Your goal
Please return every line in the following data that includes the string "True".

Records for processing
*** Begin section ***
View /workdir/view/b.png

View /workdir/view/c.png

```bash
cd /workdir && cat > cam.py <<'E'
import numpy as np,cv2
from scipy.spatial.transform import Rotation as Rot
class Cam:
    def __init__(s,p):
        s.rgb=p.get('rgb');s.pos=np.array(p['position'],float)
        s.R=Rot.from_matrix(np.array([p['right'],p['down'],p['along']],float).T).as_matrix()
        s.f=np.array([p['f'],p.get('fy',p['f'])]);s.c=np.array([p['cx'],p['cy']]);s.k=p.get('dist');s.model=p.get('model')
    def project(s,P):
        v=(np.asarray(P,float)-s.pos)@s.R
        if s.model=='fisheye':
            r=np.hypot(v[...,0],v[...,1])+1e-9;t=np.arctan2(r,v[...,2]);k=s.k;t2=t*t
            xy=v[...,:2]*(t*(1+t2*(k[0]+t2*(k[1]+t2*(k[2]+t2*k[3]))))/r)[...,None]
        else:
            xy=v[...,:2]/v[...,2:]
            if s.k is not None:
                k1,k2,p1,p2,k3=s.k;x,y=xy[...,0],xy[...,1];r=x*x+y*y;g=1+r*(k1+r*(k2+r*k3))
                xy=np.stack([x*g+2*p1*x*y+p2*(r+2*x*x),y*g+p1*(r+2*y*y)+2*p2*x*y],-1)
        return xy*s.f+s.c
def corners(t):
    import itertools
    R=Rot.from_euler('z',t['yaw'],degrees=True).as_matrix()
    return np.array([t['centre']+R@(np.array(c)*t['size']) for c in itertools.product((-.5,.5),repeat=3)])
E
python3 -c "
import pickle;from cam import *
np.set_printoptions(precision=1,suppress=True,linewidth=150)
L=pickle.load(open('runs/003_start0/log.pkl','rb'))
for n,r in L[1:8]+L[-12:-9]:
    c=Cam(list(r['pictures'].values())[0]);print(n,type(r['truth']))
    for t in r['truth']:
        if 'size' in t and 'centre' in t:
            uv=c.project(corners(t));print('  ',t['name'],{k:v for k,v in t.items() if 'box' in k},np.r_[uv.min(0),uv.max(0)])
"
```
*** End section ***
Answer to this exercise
    R=Rot.from_euler('z',t['yaw'],degrees=True).as_matrix()
np.set_printoptions(precision=1,suppress=True,linewidth=150)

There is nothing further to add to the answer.